A practical heuristic: if your AI documentation is in slide decks, you are not audit-ready. Slide decks are designed for persuasion, not for evidence. If it lives in a versioned register — git-backed Markdown is fine, a Confluence space is fine, a structured wiki is fine — you have a starting position.

Where mid-market typically falls down

The same three failure modes recur in audits we have observed.

The first is the Article 50 disclosure gap. Limited-risk systems — chatbots, content generators — do not feel like regulated AI to most organisations because they are not high-risk. The Article 50 disclosure duty applies anyway, and it is enforceable by the same fines.

The second is the AI literacy gap under Article 4. Organisations that do not have high-risk AI assume Article 4 does not apply to them. It applies to everyone. The literacy programme must be in place, documented, and demonstrably differentiated by role.
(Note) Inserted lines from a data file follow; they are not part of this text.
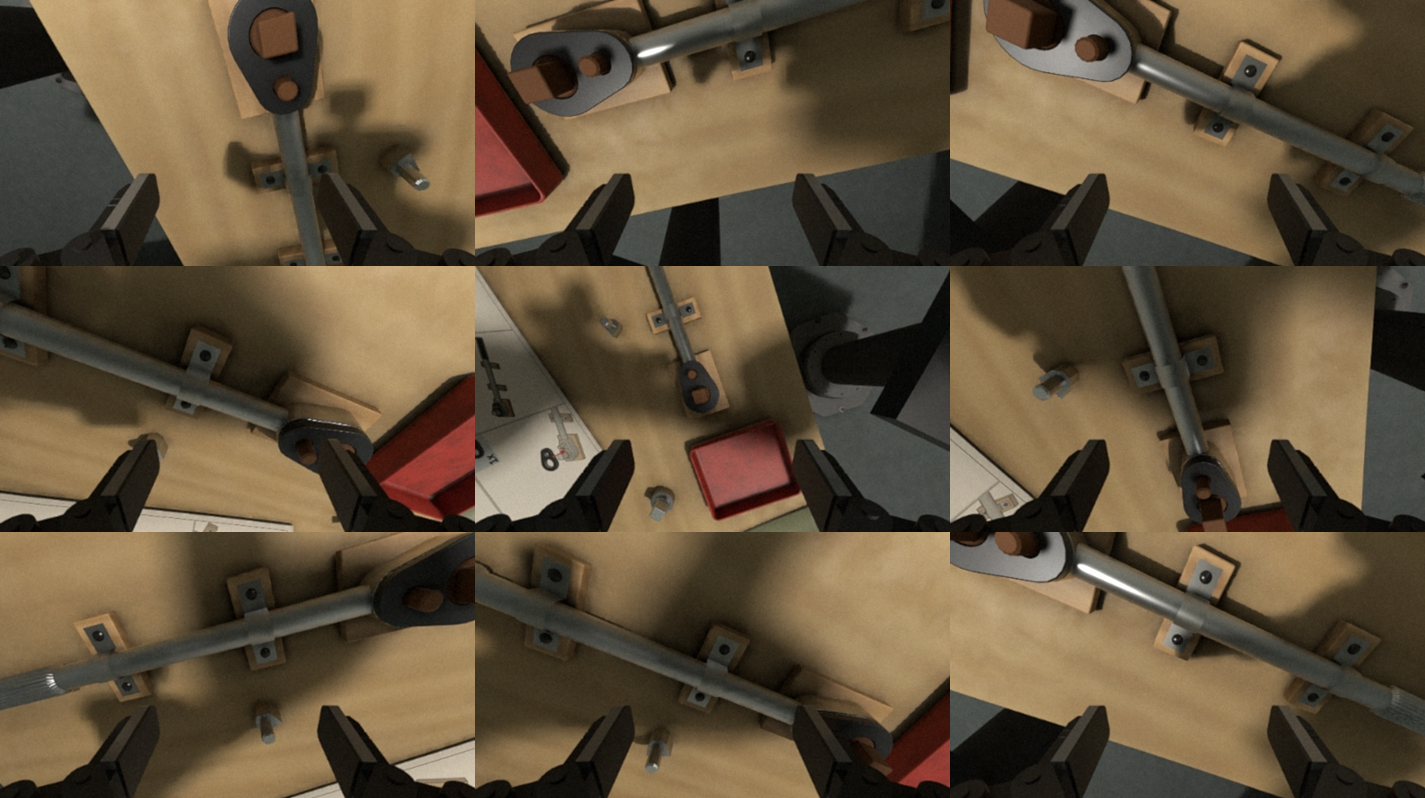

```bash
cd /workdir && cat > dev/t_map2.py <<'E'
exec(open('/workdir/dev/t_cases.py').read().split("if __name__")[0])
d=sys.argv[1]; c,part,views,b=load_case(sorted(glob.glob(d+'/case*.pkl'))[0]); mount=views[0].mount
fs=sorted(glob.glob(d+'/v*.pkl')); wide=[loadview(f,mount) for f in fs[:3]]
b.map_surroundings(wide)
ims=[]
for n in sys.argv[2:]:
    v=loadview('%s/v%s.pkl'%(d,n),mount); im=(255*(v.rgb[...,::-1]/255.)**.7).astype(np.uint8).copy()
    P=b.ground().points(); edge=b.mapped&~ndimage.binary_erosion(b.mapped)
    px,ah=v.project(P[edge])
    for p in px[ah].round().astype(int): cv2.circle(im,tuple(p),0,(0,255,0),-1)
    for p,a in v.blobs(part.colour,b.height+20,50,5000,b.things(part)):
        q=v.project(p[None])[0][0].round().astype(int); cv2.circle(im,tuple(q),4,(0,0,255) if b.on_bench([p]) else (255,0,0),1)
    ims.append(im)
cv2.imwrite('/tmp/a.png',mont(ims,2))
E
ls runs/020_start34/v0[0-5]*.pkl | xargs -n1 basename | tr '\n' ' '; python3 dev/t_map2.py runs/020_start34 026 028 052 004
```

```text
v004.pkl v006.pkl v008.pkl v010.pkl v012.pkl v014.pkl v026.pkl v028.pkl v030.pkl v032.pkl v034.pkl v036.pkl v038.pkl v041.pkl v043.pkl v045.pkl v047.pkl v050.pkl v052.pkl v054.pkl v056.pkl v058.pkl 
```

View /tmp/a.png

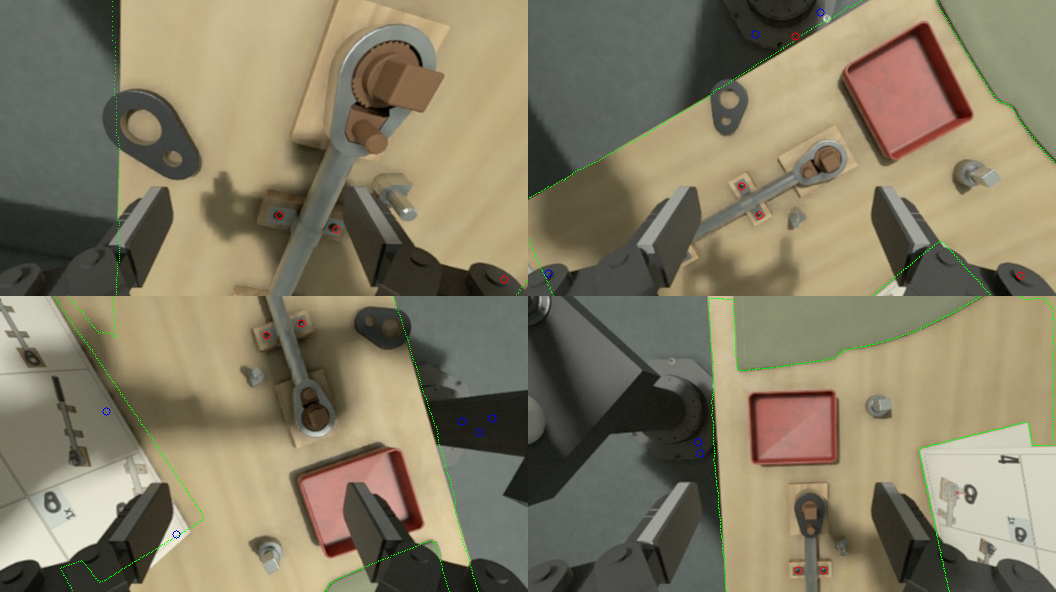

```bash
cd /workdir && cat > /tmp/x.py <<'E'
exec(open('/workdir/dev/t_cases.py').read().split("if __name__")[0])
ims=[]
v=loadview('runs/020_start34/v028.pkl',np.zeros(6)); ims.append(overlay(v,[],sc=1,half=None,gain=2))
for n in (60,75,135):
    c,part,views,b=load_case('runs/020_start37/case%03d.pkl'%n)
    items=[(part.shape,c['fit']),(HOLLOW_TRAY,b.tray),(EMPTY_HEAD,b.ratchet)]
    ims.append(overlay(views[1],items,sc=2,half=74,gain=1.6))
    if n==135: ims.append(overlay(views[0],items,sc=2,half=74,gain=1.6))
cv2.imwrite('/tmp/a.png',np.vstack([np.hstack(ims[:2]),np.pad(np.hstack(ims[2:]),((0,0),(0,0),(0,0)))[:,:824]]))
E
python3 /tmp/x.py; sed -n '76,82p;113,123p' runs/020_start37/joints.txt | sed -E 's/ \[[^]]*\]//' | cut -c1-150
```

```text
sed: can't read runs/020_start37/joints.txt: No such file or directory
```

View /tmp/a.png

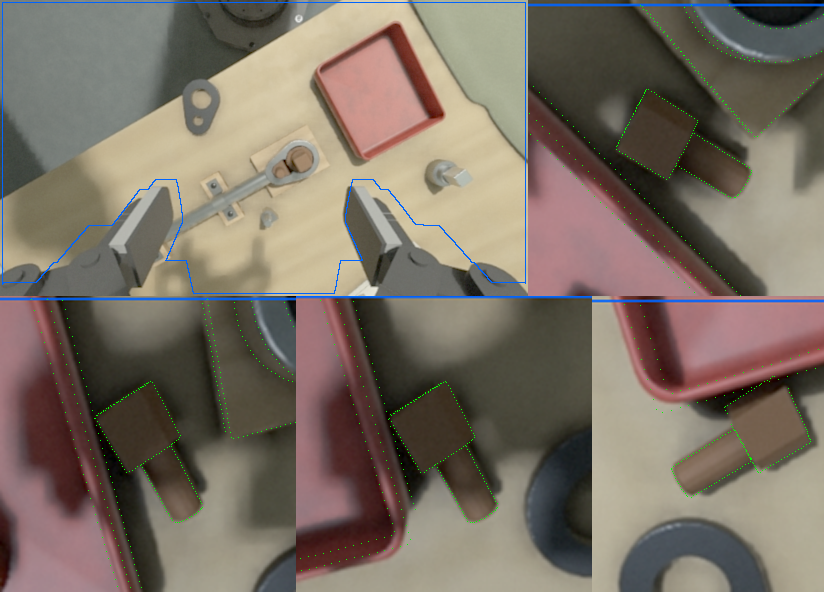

The third is the vendor AI gap. Mid-market organisations consume AI primarily through SaaS vendors. Where the vendor classifies the embedded AI as high-risk, the deployer (the organisation using it) inherits responsibilities under Article 26. Most mid-market organisations have not read the Article 26 deployer obligations and assume the vendor carries the full risk. They do not.

What to do today

The Governance & ethics dimension of the Arqmetrica AI Maturity Index scores you against EU AI Act readiness signals specifically: inventory completeness, risk classification discipline, data governance evidence, post-market monitoring posture, incident reporting readiness. The full anchor logic — which questions map to which Articles of the Act — is documented on the methodology page.

If you are the named owner of AI governance in your organisation, this checklist is the agenda for your next two quarterly reviews. If you are not the named owner and there is no named owner, naming one is item zero on the list — without it, items 1 through 12 will not be defensible.